6. Physiological stuff that promotes relaxation and wellbeing:
Studies show that for some people, exercise, for example, is as effective as medication in reducing anxiety. If the body’s less stressed and producing more endorphins for physiological reasons, you feel better.
7. Binaural Beats: You maybe don’t want to use binaural indefinitely, but they do work well in the short term. The gist is that, by listening in different ears to sounds that are slightly out of phase with each other, it entrains your brainwaves to adopt corresponding wave patterns for alpha, beta or delta waves. Sounds a bit like new age mumbo jumbo, but it does actually work: https://www.youtube.com/watch?v=Wa9YSAdbKh8. If that one doesn’t work, this one should after 5-10 minutes, but it’s not great for working: https://www.youtube.com/watch?v=JnhFsHyeeNQ. You’ll need to be wearing headphones for this to work.

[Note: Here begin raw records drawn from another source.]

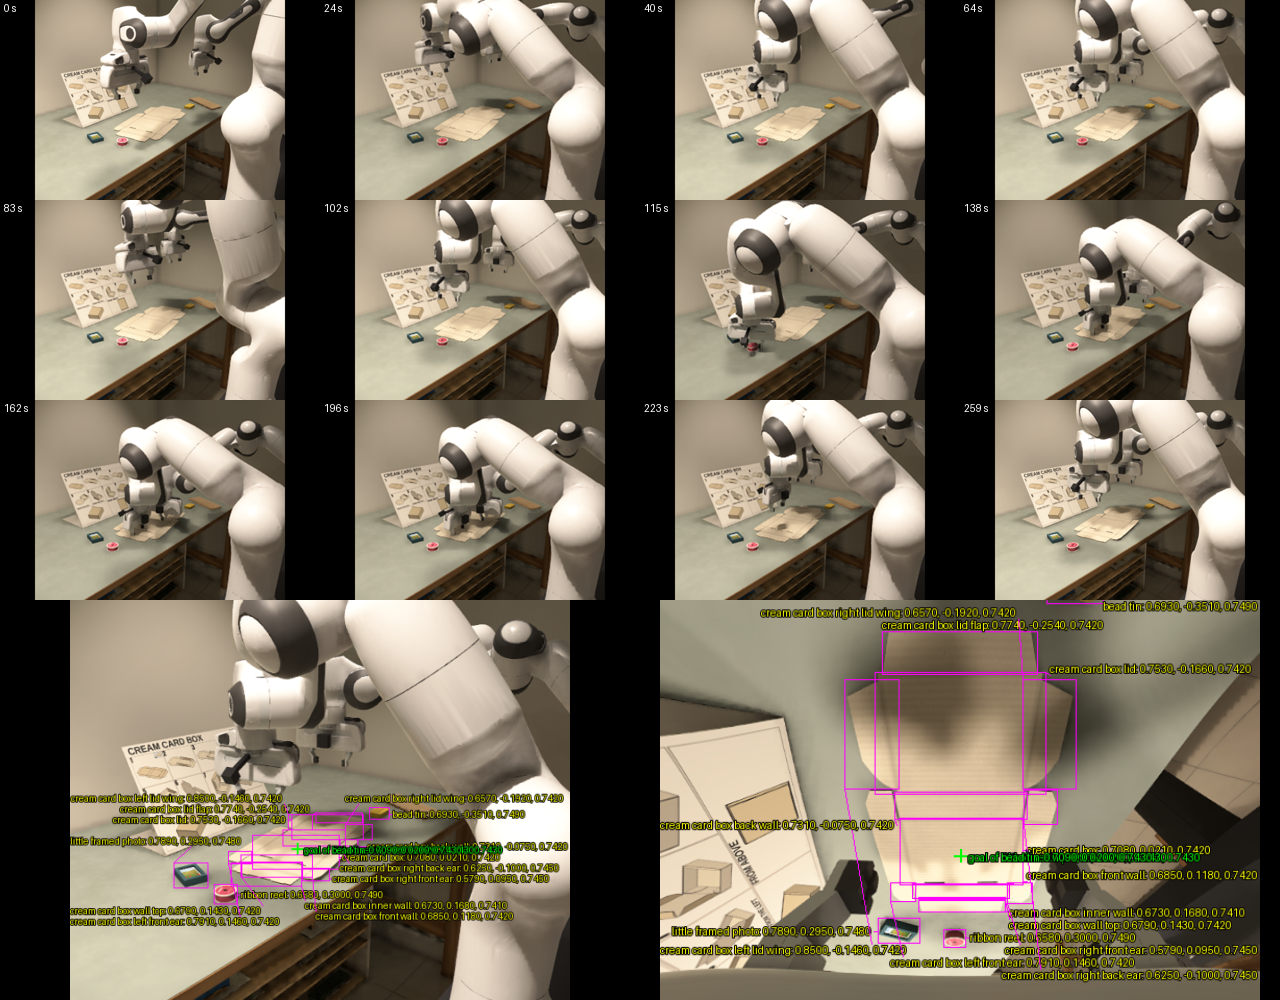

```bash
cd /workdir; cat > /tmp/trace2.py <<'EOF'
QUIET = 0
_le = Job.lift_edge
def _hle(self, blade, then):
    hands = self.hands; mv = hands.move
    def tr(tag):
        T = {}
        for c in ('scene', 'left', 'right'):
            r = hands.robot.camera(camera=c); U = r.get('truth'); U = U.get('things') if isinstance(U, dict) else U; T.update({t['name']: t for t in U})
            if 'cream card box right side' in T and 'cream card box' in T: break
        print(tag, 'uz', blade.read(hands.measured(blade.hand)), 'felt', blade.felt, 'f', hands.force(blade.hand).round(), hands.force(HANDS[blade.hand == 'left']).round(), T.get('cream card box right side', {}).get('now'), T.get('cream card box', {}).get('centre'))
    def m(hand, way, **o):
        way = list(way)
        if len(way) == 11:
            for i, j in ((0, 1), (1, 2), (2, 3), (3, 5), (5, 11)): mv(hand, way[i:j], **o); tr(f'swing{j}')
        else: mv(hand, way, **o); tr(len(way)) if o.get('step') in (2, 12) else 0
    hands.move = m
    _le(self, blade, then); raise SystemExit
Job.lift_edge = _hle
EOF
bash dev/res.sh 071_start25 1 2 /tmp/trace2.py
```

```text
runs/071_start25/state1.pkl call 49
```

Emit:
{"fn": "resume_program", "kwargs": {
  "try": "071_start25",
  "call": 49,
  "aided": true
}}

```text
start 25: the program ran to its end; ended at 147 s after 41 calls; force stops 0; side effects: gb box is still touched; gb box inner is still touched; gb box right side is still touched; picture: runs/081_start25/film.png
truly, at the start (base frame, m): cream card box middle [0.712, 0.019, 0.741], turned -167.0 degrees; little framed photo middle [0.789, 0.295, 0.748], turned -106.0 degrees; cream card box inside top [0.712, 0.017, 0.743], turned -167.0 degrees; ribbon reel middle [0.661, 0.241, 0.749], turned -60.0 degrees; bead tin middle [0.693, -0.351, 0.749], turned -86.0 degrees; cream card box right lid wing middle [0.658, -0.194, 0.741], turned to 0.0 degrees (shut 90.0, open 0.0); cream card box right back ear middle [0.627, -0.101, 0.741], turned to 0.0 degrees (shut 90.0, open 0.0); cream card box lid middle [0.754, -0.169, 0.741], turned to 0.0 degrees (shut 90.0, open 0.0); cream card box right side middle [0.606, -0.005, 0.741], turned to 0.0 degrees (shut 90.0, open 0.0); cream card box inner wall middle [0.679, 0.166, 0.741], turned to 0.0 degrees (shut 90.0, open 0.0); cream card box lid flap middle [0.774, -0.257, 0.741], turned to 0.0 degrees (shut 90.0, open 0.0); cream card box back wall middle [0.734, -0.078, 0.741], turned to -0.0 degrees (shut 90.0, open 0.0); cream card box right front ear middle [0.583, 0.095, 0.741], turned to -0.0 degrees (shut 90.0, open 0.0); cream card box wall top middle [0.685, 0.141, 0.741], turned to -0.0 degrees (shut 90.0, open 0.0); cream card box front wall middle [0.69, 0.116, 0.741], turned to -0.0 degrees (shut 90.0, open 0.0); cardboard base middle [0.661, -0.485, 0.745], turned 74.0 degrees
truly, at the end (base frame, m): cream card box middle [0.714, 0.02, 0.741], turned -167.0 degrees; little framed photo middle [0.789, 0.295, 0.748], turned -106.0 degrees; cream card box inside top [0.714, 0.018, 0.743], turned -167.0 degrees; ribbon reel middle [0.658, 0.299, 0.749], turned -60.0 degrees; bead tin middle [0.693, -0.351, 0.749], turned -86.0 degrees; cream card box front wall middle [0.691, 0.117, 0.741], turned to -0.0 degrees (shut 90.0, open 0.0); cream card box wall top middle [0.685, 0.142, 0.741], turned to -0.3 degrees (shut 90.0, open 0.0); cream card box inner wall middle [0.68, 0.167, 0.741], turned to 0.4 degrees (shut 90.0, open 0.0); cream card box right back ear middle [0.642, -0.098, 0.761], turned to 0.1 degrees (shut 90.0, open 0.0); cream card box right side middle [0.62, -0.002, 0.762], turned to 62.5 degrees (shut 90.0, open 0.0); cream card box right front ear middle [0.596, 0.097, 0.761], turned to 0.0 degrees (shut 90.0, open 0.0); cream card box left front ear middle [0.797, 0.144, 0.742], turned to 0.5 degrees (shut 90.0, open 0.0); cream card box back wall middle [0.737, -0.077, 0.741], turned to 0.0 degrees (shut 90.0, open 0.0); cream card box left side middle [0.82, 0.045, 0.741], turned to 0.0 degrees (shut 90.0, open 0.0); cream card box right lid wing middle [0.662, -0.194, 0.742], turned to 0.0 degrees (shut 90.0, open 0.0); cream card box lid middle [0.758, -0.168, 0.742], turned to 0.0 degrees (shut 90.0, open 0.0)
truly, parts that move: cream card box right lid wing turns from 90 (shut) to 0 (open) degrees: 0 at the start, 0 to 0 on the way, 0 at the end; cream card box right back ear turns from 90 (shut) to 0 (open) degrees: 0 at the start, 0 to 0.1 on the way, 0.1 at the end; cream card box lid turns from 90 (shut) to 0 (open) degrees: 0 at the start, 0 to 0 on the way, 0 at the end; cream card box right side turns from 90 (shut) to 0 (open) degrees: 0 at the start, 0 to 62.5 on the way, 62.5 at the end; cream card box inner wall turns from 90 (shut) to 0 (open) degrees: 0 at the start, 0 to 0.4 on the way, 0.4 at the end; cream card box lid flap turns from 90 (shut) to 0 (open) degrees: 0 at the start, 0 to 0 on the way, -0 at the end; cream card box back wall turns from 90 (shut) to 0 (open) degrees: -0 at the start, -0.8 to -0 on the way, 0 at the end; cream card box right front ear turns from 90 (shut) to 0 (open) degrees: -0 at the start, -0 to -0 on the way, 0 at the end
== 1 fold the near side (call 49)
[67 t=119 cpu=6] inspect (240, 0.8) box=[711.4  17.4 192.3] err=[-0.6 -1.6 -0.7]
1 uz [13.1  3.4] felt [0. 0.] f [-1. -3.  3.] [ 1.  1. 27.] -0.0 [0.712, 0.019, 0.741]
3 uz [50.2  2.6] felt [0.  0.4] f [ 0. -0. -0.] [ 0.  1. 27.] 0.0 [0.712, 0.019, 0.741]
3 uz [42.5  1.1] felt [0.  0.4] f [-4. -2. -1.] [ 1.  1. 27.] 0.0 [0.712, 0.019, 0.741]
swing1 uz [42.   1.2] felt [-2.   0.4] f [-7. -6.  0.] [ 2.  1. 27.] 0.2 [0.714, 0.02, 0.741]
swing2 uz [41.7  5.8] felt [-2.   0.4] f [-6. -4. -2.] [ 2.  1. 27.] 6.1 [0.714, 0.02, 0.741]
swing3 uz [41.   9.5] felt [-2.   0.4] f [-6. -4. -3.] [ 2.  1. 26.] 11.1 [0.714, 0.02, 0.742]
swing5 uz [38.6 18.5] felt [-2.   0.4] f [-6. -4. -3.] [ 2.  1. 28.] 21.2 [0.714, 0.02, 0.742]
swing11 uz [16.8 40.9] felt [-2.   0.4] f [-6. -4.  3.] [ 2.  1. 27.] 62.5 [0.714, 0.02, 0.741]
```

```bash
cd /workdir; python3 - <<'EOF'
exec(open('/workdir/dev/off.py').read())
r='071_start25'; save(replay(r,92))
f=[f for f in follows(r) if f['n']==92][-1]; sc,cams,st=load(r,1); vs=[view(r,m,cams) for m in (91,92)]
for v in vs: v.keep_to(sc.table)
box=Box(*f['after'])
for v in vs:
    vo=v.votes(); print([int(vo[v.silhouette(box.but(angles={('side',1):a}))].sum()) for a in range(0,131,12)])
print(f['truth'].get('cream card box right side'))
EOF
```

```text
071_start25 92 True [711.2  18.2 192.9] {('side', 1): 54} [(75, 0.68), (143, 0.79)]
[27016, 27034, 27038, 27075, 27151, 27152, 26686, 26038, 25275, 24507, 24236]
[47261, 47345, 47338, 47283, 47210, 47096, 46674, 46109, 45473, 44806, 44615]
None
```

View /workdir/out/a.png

…if you want to extend the period of the exercise, then once you recognise the accepting mindset, you can combine that with a little bit of attention to your breath, just to give you a way of staying in the present moment which makes it easier to be accepting. The breath is always happening in the present.
There’s a lot of clinical evidence for the effectiveness of mindfulness, less so for other approaches, though insofar as they overlap with the next item there have been trials. There’s also a lot of evidence from their use over millennia by different, mainly eastern, religious traditions: they’ve survived down the ages because they work.
All of the above consists of ideas about dealing with “lower level” stresses, rather than out-and-out depression, anxiety or other conditions. If you think you might have mental health issues at that level, you should see your GP, or a fully qualified counsellor. A close friend with very chronic mental health issues got quite a bit out of going to one of the local Mind-type community services, because there’s a lot you can also learn from peer support from people who’re clued up and in recovery. I care for someone with quite severe mental health issues and always think I should use those services a lot more, myself.
My own experience in my teens and twenties – and that of a number of friends – is that the worst bit is just admitting that there is something wrong. After that, there is help available – and the earlier you can go, the more problems you prevent.